Coping refers to the behavioural and cognitive efforts used by individuals to manage the demands of the person-environment relationship (Frydenberg, 2008; p22).
The transactional model of coping says that there are at least two different broad styles of coping: problem-focused coping and emotion-focused coping. Emotion-focused coping includes strategies aimed at reducing emotional distress, but which are not intended to directly solve the problem (Frydenberg, 2008; p23). The problem solving skills training covered in Elements C3i to C3vi can be understood as problem-focused coping skills.
Emotion-focused coping strategies may be necessary when the problem cannot be solved, or when the person is experiencing emotional overload. Under these conditions people will have difficulty implementing problem-focused coping strategies, even if they possess the relevant skills.
Before pro-active strategies for managing problems can be put in place, steps may need to be taken to stabilise the young person’s physical and emotional state and help them to cope with the pressures they are under.
The most fundamental emotion-focused coping strategies are basic self-care strategies such as getting enough sleep, eating a balanced diet, and getting some regular gentle exercise.
Basic counselling should be provided to explore the extent to which these self-care strategies are in place and encourage the young person to employ them.
If self-care knowledge and skills are lacking then health education about these topics should be provided.
Relaxation skills are also often essential to emotional coping. A plethora of relaxation strategies have been developed and are appropriate to try. Individuals vary substantially in what works to help them relax. The role of the practitioner is to provide a range of ideas and explore them with the client until he or she finds one or more techniques that work best.
Make a start by asking the young person about the things that they already like to do to relax (e.g. listening to music, playing music, having a hot bath) and finding one or two things that they can do more of. If the young person cannot think of enough relaxing things prompt them with some ideas. More advanced relaxation skills such as visualisations and meditations and other self-soothing techniques can be explored and taught if necessary.
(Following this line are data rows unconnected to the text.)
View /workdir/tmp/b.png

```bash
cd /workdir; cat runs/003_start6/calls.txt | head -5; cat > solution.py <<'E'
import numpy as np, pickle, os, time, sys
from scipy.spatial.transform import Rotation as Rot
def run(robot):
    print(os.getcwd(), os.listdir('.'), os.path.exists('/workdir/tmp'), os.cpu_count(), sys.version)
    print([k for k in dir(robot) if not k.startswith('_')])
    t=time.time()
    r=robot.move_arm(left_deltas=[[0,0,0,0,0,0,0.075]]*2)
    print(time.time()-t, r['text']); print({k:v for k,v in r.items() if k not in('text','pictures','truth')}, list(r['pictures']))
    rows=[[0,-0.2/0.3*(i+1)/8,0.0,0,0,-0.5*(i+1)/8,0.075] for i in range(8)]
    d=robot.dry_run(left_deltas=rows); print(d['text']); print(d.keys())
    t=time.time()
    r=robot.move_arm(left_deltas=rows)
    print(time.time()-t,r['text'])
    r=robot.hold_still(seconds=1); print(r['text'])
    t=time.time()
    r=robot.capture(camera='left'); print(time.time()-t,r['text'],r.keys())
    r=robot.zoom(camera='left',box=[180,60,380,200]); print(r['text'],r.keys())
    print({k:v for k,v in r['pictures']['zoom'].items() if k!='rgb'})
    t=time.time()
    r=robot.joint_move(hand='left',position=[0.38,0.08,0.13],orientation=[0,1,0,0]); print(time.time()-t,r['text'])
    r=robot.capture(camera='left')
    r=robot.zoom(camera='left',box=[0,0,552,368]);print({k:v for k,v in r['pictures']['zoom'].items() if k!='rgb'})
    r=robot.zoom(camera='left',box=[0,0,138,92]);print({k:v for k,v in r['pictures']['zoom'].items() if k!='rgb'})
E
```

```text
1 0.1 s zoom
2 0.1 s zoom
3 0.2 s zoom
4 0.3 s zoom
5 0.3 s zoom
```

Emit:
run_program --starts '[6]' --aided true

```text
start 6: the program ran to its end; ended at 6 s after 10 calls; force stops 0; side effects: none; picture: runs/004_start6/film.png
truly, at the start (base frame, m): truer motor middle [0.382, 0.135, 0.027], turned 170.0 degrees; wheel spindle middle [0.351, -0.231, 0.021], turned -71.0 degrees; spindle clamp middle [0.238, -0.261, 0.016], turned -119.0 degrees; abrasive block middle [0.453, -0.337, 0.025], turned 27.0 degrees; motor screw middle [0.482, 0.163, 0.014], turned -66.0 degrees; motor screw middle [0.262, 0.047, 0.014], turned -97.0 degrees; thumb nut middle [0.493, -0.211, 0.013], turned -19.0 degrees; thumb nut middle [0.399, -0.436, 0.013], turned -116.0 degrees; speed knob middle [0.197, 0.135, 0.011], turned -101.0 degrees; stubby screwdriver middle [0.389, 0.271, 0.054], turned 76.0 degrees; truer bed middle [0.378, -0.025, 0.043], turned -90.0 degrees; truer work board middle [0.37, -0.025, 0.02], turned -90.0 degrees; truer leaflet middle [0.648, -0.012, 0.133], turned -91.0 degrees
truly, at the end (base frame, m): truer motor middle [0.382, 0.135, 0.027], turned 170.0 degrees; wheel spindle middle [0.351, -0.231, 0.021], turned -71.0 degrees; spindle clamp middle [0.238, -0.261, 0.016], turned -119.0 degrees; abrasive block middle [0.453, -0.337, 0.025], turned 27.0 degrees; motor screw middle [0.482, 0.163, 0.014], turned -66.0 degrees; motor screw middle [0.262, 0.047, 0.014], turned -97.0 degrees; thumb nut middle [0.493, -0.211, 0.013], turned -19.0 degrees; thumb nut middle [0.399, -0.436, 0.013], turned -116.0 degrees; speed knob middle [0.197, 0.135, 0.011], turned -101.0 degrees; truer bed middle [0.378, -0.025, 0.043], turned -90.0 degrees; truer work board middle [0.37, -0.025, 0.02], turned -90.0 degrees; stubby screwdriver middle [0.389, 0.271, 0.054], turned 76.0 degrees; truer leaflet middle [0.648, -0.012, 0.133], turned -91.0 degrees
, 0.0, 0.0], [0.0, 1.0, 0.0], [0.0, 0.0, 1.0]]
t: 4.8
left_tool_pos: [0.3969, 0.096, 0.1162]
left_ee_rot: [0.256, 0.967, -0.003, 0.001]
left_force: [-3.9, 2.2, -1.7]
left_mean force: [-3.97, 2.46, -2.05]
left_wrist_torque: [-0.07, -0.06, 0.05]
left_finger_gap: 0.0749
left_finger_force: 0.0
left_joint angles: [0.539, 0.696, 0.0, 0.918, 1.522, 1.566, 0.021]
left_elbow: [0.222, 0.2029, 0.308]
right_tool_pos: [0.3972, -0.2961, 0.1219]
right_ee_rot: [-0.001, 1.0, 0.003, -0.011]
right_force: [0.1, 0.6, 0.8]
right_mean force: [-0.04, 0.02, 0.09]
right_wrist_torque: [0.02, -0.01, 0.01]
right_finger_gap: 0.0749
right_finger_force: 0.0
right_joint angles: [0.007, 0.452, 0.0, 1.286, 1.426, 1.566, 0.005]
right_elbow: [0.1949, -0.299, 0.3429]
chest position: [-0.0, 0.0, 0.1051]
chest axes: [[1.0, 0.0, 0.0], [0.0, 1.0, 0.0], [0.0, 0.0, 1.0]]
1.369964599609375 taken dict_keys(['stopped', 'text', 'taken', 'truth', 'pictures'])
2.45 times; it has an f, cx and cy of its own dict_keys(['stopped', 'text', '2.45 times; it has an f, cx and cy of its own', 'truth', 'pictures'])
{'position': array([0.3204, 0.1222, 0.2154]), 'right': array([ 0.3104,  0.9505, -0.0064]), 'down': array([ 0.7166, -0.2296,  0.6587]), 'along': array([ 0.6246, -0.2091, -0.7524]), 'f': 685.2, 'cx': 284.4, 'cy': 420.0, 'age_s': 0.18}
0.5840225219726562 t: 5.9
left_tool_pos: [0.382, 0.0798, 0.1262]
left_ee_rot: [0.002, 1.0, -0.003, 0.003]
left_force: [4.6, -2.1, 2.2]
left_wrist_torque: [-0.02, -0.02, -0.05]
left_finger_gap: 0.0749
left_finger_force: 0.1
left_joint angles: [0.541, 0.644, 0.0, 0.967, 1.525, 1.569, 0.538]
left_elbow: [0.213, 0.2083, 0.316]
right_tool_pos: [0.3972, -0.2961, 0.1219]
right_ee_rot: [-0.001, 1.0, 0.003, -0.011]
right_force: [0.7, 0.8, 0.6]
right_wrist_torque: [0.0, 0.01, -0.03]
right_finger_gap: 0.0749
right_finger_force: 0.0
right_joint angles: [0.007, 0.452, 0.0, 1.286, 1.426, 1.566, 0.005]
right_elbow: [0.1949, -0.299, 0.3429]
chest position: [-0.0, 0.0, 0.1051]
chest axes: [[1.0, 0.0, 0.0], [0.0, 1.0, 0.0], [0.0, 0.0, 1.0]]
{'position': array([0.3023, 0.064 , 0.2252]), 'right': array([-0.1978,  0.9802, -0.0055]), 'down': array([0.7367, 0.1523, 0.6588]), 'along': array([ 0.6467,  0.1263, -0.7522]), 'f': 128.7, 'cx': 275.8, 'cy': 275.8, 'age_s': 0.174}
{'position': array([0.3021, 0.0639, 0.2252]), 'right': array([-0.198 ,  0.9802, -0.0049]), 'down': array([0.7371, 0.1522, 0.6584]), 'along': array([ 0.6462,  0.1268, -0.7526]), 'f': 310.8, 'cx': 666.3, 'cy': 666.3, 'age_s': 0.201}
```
Another basic emotion-focused coping strategy is talking to a friend or other trusted confidante (such as a relative who is not directly involved in the difficulty) about ones experiences and feelings. Even if the other person cannot help solve the problem, many people find relief from distress in simply expressing their feelings and being listened to. Help the young person to identify a person who is likely to be a good listener. If there is no-one they can identify, then it may be important for you (the practitioner) to allocate additional time to foundational counselling or person-centred listening.
Social and environmental factors such as violence and upheaval in the home or living situation can present insurmountable barriers to individual problem solving. Casework interventions aimed at immediate and direct problem-solving around the living situation may be necessary.
Cognitive distortions can contribute to overly negative assessment of the severity of problems and and overly pessimistic assessment of a person’s ability to solve their problems. Here it is helpful to raise the young person’s awareness of how negative thinking may be inhibiting problem-solving (and conversely how positive thinking may promote problem solving) (Frydenberg, 2008; p252).
Practice elements involving cognitive restructuring may be helpful when catastrophising and hopelessness are present.
Emotion-focused strategies vary in their effectiveness, productivity or level of adaptation to the context. Emotion-focused strategies may become less productive or adaptive if they are maintained at the expense of problem-focused strategies when the problem is amenable to change. It is important to monitor the situation and encourage the young person to use or learn problem-focused coping strategies if and when they are emotionally able.
Be aware of the less adaptive or non-productive emotion-focused coping strategies. Some strategies that are almost always maladaptive include avoidance, worry, self-blame, ruminating, sleeping too much, over-eating, drinking, and taking illicit drugs.